Find index of matched donor units
Arguments
- d
Numeric vector with values from donor cases.
- t
Numeric vector with values from target cases.
- k
Integer, number of unique donors from which a random draw is made. For
k = 1
the function returns the index ind
corresponding to the closest unit. For multiple imputation, the advice is to set values in the range ofk = 5
tok = 10
.
Details
For each element in t
, the method finds the k
nearest
neighbours in d
, randomly draws one of these neighbours, and
returns its position in vector d
.
Fast predictive mean matching algorithm in seven steps:
1. Shuffle records to remove effects of ties
2. Obtain sorting order on shuffled data
3. Calculate index on input data and sort it
4. Pre-sample vector h
with values between 1 and k
For each of the n0
elements in t
:
5. find the two adjacent neighbours
6. find the h_i
'th nearest neighbour
7. store the index of that neighbour
Return vector of n0
positions in d
.
We may use the function to perform predictive mean matching under a given
predictive model. To do so, specify both d
and t
as
predictions from the same model. Suppose that y
contains the observed
outcomes of the donor cases (in the same sequence as d
), then
y[matchindex(d, t)]
returns one matched outcome for every
target case.
See https://github.com/amices/mice/issues/236.

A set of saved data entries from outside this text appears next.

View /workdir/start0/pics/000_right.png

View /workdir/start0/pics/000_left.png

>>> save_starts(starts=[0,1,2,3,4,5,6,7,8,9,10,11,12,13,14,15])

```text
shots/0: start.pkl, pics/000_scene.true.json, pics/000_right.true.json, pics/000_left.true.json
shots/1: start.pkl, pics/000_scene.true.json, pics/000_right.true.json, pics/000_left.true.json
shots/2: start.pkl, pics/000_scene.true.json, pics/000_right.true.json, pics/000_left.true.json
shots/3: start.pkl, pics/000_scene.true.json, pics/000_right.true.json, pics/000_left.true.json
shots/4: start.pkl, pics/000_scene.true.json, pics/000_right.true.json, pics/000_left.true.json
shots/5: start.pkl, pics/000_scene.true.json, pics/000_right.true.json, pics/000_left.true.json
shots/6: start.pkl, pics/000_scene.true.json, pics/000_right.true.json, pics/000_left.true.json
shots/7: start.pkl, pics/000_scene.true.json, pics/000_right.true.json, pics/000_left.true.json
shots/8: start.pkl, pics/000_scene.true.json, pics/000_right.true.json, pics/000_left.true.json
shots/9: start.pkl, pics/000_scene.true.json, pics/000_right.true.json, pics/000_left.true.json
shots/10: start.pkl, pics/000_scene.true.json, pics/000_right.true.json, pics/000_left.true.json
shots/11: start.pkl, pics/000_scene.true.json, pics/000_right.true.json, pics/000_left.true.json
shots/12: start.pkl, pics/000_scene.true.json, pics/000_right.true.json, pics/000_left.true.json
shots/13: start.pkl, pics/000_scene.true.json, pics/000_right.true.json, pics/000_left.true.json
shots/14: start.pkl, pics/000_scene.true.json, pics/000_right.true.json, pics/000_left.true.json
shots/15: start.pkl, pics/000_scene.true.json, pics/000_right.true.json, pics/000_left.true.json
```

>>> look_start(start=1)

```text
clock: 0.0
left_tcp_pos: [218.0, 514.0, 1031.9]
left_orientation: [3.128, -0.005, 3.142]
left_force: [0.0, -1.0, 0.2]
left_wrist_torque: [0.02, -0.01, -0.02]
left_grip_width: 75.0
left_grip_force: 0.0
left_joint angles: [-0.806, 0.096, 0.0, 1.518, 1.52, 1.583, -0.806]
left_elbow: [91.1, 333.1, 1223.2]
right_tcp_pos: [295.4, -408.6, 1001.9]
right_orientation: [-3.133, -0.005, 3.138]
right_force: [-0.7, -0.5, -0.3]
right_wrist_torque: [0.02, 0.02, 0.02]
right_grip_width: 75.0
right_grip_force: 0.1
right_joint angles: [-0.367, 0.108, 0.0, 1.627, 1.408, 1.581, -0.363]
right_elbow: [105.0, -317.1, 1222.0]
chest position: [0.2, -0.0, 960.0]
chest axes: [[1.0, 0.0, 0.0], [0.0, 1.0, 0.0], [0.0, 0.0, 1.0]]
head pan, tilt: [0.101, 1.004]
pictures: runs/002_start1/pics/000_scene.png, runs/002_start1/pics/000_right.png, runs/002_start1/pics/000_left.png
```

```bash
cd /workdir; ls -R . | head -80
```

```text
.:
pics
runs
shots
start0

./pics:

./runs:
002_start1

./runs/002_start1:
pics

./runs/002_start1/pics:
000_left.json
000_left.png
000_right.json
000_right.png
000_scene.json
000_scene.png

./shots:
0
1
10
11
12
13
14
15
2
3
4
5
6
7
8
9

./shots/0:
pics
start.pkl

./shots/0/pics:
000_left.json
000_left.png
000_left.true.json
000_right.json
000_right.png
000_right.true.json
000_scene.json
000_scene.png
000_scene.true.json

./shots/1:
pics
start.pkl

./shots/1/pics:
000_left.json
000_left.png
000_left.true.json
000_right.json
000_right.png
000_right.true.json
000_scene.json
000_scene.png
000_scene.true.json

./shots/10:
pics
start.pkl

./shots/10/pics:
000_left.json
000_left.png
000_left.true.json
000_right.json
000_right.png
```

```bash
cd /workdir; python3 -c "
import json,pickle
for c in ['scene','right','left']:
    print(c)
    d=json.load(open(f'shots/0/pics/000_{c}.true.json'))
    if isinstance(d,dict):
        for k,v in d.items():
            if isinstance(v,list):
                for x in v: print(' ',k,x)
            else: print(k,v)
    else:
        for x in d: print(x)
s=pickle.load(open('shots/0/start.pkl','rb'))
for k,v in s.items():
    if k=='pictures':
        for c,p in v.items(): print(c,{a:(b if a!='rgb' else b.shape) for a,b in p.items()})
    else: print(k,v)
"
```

This function is a replacement for the matcher()
function that has
been in default in mice
since version 2.22
(June 2014).
Examples
set.seed(1)
# Inputs need not be sorted
d <- c(-5, 5, 0, 10, 12)
t <- c(-6, -4, 0, 2, 4, -2, 6)
# Index (in vector a) of closest match
idx <- matchindex(d, t, 1)
idx
#> [1] 1 1 3 3 2 3 2
# To check: show values of closest match
# Random draw among indices of the 5 closest predictors
matchindex(d, t)
#> [1] 3 1 5 5 2 3 1
# An example
train <- mtcars[1:20, ]
test <- mtcars[21:32, ]
fit <- lm(mpg ~ disp + cyl, data = train)
d <- fitted.values(fit)
t <- predict(fit, newdata = test) # note: not using mpg
idx <- matchindex(d, t)
# Borrow values from train to produce 12 synthetic values for mpg in test.
# Synthetic values are plausible values that could have been observed if
# they had been measured.
train$mpg[idx]
#> [1] 22.8 15.2 16.4 18.7 14.3 30.4 22.8 22.8 18.7 21.0 17.3 24.4
# Exercise: Create a distribution of 1000 plausible values for each of the
# twelve mpg entries in test, and count how many times the true value
# (which we know here) is located within the inter-quartile range of each
# distribution. Is your count anywhere close to 500? Why? Why not?